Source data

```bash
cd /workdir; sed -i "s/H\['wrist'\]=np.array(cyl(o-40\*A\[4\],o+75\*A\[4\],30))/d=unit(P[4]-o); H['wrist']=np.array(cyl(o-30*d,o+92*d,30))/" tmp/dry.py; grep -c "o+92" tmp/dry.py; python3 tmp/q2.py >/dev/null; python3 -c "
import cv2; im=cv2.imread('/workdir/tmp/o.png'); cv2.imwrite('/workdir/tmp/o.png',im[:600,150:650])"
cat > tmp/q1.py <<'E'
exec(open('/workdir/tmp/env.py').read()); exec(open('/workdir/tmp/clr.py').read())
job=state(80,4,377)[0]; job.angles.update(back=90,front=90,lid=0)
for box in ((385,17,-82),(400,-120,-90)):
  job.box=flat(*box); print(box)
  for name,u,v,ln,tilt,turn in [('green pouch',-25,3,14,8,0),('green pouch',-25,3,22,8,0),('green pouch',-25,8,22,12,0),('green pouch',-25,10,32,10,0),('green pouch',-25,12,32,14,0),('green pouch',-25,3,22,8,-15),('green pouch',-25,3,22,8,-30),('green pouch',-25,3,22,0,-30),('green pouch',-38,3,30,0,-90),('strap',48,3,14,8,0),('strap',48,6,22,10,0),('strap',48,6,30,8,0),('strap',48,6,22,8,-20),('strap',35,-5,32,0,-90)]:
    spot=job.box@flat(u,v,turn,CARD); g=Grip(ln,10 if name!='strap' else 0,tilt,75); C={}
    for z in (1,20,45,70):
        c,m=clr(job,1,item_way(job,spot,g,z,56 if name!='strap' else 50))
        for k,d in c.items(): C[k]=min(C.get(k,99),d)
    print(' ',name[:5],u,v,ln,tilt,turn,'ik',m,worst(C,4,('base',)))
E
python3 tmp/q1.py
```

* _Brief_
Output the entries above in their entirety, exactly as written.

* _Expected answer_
```bash
cd /workdir; sed -i "s/H\['wrist'\]=np.array(cyl(o-40\*A\[4\],o+75\*A\[4\],30))/d=unit(P[4]-o); H['wrist']=np.array(cyl(o-30*d,o+92*d,30))/" tmp/dry.py; grep -c "o+92" tmp/dry.py; python3 tmp/q2.py >/dev/null; python3 -c "
import cv2; im=cv2.imread('/workdir/tmp/o.png'); cv2.imwrite('/workdir/tmp/o.png',im[:600,150:650])"
cat > tmp/q1.py <<'E'
exec(open('/workdir/tmp/env.py').read()); exec(open('/workdir/tmp/clr.py').read())
job=state(80,4,377)[0]; job.angles.update(back=90,front=90,lid=0)
for box in ((385,17,-82),(400,-120,-90)):
  job.box=flat(*box); print(box)
  for name,u,v,ln,tilt,turn in [('green pouch',-25,3,14,8,0),('green pouch',-25,3,22,8,0),('green pouch',-25,8,22,12,0),('green pouch',-25,10,32,10,0),('green pouch',-25,12,32,14,0),('green pouch',-25,3,22,8,-15),('green pouch',-25,3,22,8,-30),('green pouch',-25,3,22,0,-30),('green pouch',-38,3,30,0,-90),('strap',48,3,14,8,0),('strap',48,6,22,10,0),('strap',48,6,30,8,0),('strap',48,6,22,8,-20),('strap',35,-5,32,0,-90)]:
    spot=job.box@flat(u,v,turn,CARD); g=Grip(ln,10 if name!='strap' else 0,tilt,75); C={}
    for z in (1,20,45,70):
        c,m=clr(job,1,item_way(job,spot,g,z,56 if name!='strap' else 50))
        for k,d in c.items(): C[k]=min(C.get(k,99),d)
    print(' ',name[:5],u,v,ln,tilt,turn,'ik',m,worst(C,4,('base',)))
E
python3 tmp/q1.py
```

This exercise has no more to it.